The man, surprisingly, turned red, then went out of the room, slamming the door behind him. Hugh shrugged incuriously and turned back to Talleyrand.

The elevator was crowded when he left for the day, and the hall downstairs was thronged with clerks and secretaries hurrying out of the building. Near the entrance, a very pretty girl was standing, and she smiled and waved at Hugh over the heads of the homeward-bound office workers. Hugh stopped for an instant, flattered, and was tempted to smile back. But he had a date with Jean, and anyway he was too old for anything like that. He set his face and hurried out in the stream of people. He thought he heard a kind of wail, which sounded curiously like “Daddy,” but he knew that was impossible, and didn’t turn around.
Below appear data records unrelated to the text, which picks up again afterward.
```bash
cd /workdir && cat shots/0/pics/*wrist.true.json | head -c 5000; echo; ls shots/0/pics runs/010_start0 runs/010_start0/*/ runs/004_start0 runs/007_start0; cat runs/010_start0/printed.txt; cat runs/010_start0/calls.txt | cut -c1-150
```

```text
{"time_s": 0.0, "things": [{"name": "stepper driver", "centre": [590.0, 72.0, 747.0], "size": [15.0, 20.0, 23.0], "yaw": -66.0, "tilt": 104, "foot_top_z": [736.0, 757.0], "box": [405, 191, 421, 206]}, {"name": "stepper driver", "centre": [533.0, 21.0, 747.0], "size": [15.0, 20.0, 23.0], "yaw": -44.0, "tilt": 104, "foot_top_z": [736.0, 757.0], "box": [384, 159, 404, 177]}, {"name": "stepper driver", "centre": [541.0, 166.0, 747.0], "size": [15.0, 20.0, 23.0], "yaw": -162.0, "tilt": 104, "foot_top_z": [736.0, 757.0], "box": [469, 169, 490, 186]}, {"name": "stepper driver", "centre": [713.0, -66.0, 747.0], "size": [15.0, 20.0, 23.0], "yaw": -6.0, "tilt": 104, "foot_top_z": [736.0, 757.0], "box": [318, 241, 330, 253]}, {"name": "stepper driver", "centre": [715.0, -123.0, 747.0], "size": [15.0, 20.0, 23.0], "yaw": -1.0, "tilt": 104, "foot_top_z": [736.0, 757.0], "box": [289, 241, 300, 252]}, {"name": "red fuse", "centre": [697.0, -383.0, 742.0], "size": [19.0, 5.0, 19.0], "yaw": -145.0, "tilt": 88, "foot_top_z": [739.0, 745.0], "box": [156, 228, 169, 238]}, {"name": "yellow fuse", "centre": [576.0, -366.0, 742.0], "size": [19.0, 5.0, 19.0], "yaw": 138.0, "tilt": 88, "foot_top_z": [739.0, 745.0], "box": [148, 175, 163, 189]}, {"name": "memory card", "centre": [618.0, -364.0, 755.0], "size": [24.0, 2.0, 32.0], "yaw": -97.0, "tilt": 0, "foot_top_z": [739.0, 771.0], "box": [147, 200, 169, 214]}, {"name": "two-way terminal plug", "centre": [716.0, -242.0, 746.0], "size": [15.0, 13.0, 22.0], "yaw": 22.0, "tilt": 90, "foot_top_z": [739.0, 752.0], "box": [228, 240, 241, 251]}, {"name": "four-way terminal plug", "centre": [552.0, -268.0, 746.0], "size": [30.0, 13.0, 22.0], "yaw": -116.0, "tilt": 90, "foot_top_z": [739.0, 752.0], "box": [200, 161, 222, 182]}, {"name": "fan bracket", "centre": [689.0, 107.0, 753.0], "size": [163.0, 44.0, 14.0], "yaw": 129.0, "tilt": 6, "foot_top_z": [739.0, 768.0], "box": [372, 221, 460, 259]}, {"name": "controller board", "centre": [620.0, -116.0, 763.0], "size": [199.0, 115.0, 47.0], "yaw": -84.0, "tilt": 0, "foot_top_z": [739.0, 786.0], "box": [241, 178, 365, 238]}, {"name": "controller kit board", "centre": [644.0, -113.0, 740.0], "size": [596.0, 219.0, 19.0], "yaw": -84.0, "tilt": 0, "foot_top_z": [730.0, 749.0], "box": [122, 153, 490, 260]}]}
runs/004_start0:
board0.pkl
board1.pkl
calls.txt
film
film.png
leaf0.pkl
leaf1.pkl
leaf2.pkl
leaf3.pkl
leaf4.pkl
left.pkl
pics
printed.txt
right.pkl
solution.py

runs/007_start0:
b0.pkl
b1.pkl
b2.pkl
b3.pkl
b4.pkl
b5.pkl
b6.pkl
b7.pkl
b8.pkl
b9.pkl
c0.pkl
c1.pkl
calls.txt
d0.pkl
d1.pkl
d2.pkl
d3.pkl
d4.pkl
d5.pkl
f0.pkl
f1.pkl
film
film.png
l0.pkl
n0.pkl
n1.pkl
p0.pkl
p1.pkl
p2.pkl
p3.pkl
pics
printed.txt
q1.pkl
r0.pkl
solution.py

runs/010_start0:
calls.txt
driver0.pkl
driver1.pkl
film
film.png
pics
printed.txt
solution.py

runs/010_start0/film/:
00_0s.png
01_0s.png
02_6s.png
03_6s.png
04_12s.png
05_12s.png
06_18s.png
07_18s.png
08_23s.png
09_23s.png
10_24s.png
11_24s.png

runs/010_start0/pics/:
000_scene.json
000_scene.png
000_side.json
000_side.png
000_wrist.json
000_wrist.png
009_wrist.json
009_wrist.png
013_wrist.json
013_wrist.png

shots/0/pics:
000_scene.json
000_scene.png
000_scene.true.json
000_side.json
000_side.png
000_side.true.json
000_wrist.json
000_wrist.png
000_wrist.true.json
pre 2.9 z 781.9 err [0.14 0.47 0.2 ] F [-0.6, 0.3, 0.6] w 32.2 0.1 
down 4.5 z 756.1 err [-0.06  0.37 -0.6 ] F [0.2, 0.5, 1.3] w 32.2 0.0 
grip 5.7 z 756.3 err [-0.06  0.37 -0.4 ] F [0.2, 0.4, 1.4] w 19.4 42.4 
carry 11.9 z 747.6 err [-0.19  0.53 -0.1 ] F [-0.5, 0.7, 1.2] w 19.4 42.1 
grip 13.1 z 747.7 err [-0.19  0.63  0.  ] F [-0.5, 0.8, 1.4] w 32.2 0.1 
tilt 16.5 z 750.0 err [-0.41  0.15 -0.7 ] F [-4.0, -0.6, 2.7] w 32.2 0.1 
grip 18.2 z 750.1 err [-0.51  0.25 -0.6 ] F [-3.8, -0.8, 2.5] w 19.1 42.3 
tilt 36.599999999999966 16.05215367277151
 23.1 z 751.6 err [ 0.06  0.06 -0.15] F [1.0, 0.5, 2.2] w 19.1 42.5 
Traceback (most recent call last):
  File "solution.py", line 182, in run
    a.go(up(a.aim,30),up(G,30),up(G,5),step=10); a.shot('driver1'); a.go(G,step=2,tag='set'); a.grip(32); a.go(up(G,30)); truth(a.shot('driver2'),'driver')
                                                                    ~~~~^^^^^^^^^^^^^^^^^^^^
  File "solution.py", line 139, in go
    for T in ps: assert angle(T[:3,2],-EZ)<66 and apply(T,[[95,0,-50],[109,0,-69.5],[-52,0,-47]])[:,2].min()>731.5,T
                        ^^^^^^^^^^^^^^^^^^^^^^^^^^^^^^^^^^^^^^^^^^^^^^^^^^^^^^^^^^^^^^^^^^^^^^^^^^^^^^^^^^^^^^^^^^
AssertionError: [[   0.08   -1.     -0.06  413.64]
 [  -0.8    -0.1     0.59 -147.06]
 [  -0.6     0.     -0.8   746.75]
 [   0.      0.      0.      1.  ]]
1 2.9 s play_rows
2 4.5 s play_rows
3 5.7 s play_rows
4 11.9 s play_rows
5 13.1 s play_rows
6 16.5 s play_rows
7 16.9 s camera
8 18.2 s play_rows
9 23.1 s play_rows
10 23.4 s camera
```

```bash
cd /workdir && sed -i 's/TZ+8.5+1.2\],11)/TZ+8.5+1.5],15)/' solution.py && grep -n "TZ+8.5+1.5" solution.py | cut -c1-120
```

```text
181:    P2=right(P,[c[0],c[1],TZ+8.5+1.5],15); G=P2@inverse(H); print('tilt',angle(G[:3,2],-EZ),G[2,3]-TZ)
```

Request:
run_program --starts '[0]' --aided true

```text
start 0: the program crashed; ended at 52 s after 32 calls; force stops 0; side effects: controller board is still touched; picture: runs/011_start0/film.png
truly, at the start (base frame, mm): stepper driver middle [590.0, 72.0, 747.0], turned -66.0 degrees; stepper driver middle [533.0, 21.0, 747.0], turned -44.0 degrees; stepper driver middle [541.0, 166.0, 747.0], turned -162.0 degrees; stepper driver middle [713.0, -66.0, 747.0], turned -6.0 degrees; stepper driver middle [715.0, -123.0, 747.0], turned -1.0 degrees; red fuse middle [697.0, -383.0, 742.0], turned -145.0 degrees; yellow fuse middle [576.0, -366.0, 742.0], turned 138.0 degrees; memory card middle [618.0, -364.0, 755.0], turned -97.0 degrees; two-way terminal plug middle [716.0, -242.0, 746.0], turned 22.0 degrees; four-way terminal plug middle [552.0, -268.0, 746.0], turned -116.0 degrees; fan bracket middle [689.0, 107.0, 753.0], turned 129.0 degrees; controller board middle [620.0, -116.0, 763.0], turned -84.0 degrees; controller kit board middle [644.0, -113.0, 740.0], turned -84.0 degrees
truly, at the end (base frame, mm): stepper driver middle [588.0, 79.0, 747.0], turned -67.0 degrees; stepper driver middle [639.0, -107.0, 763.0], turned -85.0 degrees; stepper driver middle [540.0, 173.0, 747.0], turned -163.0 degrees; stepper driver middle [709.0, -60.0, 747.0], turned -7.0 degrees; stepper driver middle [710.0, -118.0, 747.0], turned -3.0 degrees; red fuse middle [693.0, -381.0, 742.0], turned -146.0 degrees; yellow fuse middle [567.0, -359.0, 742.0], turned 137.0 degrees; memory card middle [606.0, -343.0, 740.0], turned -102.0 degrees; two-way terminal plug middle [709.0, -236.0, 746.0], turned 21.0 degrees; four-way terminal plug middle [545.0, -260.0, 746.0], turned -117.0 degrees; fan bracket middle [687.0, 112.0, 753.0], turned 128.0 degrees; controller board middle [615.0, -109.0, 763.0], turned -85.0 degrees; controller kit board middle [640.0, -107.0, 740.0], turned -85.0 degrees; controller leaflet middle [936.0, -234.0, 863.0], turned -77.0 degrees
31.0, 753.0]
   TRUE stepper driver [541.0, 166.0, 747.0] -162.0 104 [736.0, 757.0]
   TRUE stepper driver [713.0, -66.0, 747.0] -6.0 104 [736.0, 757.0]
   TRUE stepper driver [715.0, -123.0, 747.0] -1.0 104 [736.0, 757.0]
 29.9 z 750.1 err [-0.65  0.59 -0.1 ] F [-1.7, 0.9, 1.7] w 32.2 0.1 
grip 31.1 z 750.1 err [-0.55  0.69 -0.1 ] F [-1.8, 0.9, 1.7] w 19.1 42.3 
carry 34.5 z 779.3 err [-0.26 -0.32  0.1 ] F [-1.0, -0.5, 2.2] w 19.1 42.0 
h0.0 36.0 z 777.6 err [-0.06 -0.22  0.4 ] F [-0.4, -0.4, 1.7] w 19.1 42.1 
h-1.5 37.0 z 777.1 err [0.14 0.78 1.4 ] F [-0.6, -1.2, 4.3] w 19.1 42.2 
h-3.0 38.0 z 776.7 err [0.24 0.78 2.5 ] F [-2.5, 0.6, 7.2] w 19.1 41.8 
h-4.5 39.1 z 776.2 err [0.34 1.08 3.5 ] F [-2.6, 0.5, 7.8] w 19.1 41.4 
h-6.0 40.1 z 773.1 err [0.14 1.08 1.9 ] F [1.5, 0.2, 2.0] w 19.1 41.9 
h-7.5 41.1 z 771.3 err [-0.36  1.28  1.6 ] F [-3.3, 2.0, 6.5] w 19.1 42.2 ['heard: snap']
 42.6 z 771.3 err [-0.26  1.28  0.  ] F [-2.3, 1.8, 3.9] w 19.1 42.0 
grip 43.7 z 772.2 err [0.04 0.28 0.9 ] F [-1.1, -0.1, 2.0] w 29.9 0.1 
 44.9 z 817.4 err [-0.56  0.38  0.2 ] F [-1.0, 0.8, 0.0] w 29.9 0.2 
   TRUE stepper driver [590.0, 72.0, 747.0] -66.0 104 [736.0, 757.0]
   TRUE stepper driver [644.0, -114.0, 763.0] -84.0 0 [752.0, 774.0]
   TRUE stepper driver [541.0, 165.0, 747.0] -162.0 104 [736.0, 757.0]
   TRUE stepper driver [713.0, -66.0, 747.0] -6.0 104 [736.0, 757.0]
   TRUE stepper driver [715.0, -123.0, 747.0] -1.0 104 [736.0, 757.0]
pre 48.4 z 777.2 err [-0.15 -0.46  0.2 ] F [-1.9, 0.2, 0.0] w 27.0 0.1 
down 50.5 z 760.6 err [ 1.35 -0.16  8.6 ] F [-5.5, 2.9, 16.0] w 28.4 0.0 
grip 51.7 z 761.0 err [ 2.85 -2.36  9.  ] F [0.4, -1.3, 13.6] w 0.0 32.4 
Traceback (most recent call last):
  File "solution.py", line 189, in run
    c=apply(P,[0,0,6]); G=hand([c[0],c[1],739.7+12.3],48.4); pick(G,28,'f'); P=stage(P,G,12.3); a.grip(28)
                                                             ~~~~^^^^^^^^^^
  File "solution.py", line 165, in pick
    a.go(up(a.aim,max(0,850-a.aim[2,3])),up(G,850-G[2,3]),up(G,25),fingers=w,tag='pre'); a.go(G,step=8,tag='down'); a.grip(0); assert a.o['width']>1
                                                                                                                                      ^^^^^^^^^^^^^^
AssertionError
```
He went to Lexington Avenue, enjoying the shining winter evening, and. started north. He passed two bars and was approaching a third when he slowed down. He retraced his steps, peering at the bar fronts. They all had chromium on them, and neon lights, and they all looked the same. There was another bar across the street. He went and looked at the bar across the street, but it was just like the others. He went into it, anyway, but Jean wasn’t there. He ordered a whisky, standing at the bar, and asked the bartender, “Have you seen a lady alone in here in the last half hour?”